There is one other purpose toward which a sewer is available—a purpose, too, which I do not remember to have seen specified in the Metropolitan Reports.
“The first, and perhaps most important purpose of sewers, as respects health,” says the Report of Messrs. Walker, Cubitt, and Brunel (1848), “is, as under-drains to the surrounding earth. They answer this purpose so effectually and quietly, and have done it so long, that their importance in this respect is overlooked. In the Sanitary Commissioners’ Reports we do not find it once noticed, and the recommendation of the substitution of stone or earthenware pipes for the larger brick sewers, seems to show, that any provision for the under-drainage was thought unnecessary, although such a provision is in our opinion most important.
“Under the artificial ground, the collection of ages, which in the City of London, as in most ancient towns, forms the upper surface, is a considerable thickness of clean gravel, and under the gravel is the London clay. The present houses are founded chiefly on the artificial or ‘made ground,’ while the sewers are made through the gravel; and it is known practically, that however charged with water the gravel of a district may be, the springs for a considerable distance round are drawn down by making a sewer, and the wells that had water within a few feet of the surface have again to be sunk below the bottom of the sewer to reach the water. Every interstice between the stones of the gravel acts as an under-drain to conduct the water to the sewer, through the sides of which it finds its way, even if mortar be used in the construction.

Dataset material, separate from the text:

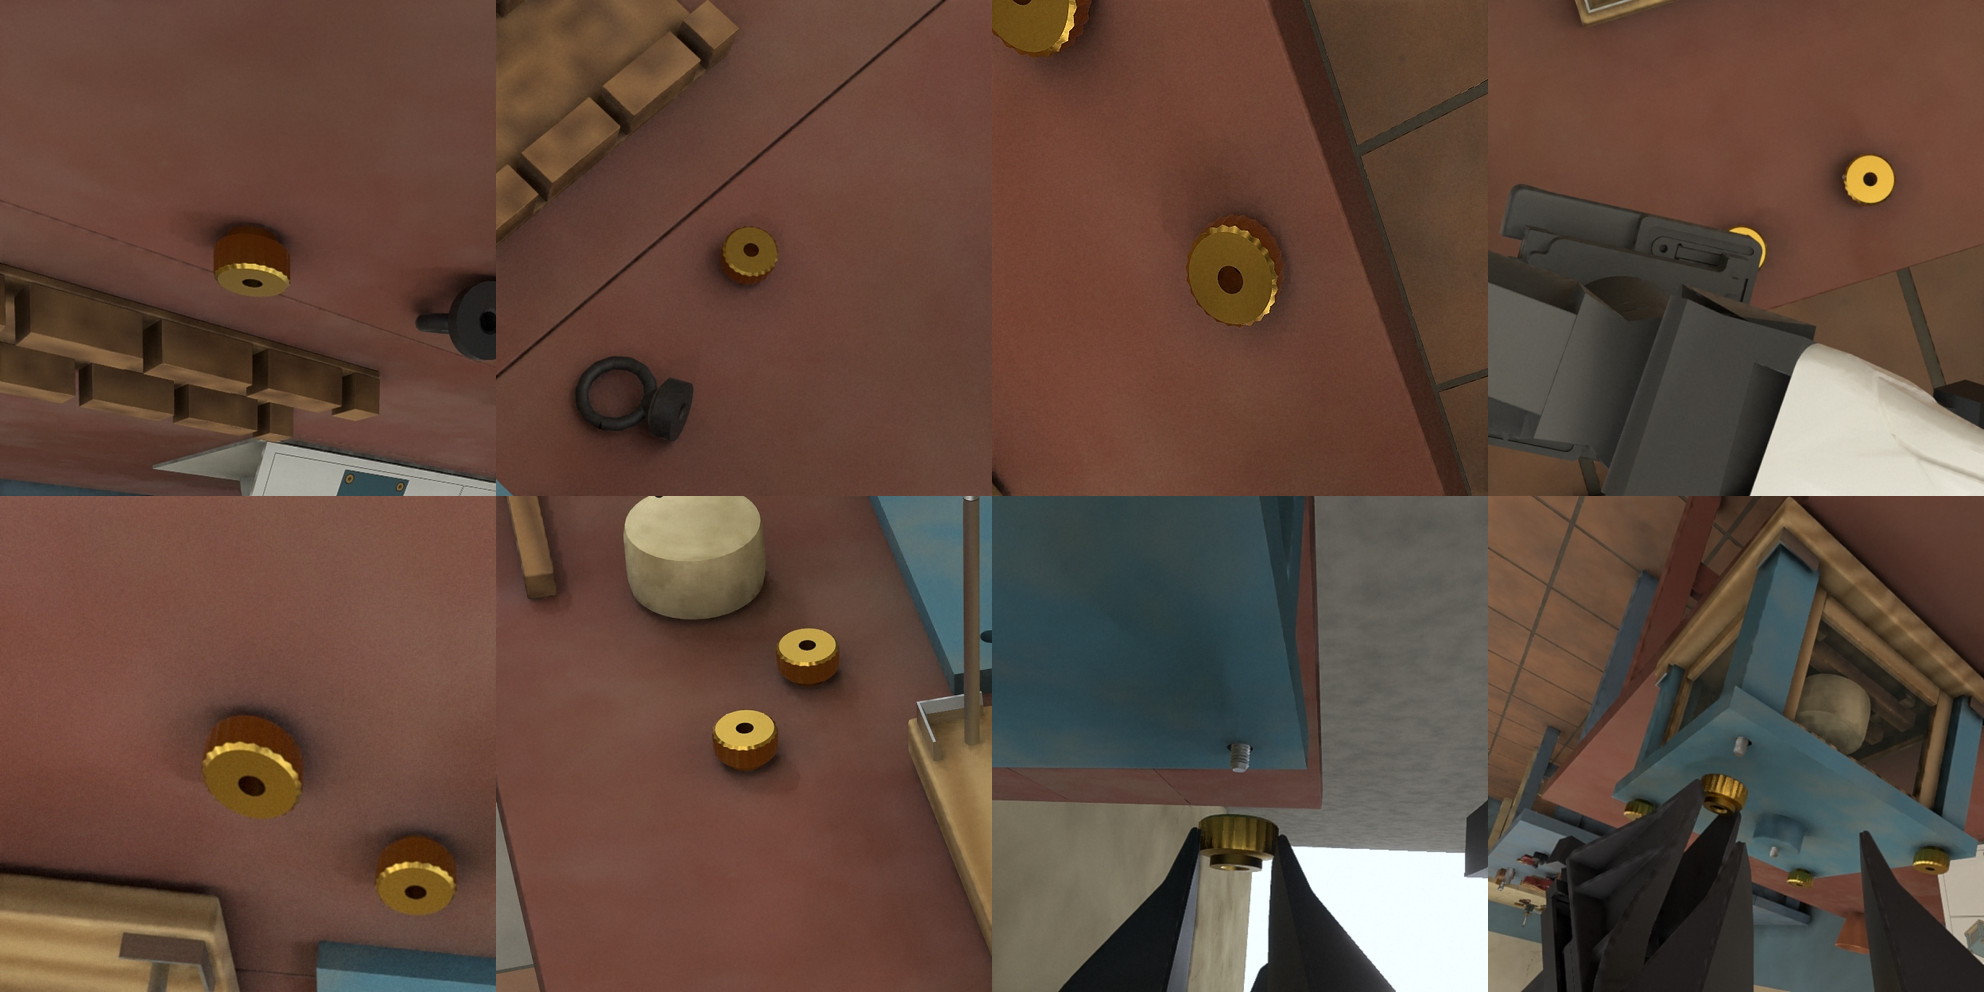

“Hence the salubrity of a gravel foundation, if the water be drawn out of it by sewers or other means, as is the case with the City and with Westminster. A proof of this principle was afforded by the result of a reference to physicians and engineers in 1838, to inquire into the state of drainage and smells in and near Buckingham Palace, as to which there had been complaints, though none so heavy as Mr. Phillips now makes, when he says, ‘that the drainage of Buckingham Palace is extremely defective, and that its precincts are reeking with filth and pestilential odours from the absence of proper sewerage!’”
The Report then shows the pains that were taken to ensure dryness in the Palace. Pits were dug in the garden 14 feet below the surface, and 3½ feet below high-water mark in the river, and they were found dry to the bottom. The kitchens and yard of the palace are, however, only 18 inches above Trinity high-water mark in the Thames, and therefore 18 inches below a very high tide. The physician, Sir James Clarke, and the engineers, Messrs. Simpson and Walker, in a separate Report, spoke in terms of commendation of the drainage of the Palace in 1838, as promotive of dryness. Since that time a connecting chain has been made from the Palace drains into the canal in St. James’s-park, to prevent the wet from rising as formerly during heavy rains. “The Palace,” it is stated in the Report of the three engineers, “should not be classed with the low part of Pimlico, where the drainage is, we believe, very defective, and to which, for anything we know to the contrary, the character given by Mr. Phillips may be applicable.”
Unfortunately, however, for this array of opinions of high authority, and despite the advantages of a gravel bed for the substratum of the palatial sewerage, the drainage and sewerage about Buckingham Palace is more frequently than that of any other public place under repair, and is always requiring attention. It was only a few days ago, before the court left Windsor Castle for London, that men were employed night and day, on the drains and cesspoolage channels, to make, as one of them described it to me—and such working-men’s descriptions are often forcible—“the place decent. I was hardly ever,” he added, “in such a set of stinks as I’ve been in the sewers and underground parts of the palace.”
Of the City Sewerage.
As yet I have spoken only of the sewers of London[64] “without the City;” but the sewers within the City, though connected, for the general public drainage and sewerage of the capital, with the works under the control of the Metropolitan Commissioners, are in a distinct and strictly defined jurisdiction, superintended by City Commissioners, and managed by City officers, and consequently demand a special notice.
The account of the City sewers, however, may be given with a comparative brevity, for the modes of their construction, as well as their general management, do not differ from what I have described as pertaining to the extra-civic metropolis. There are, nevertheless, a few distinctions which it is proper to point out.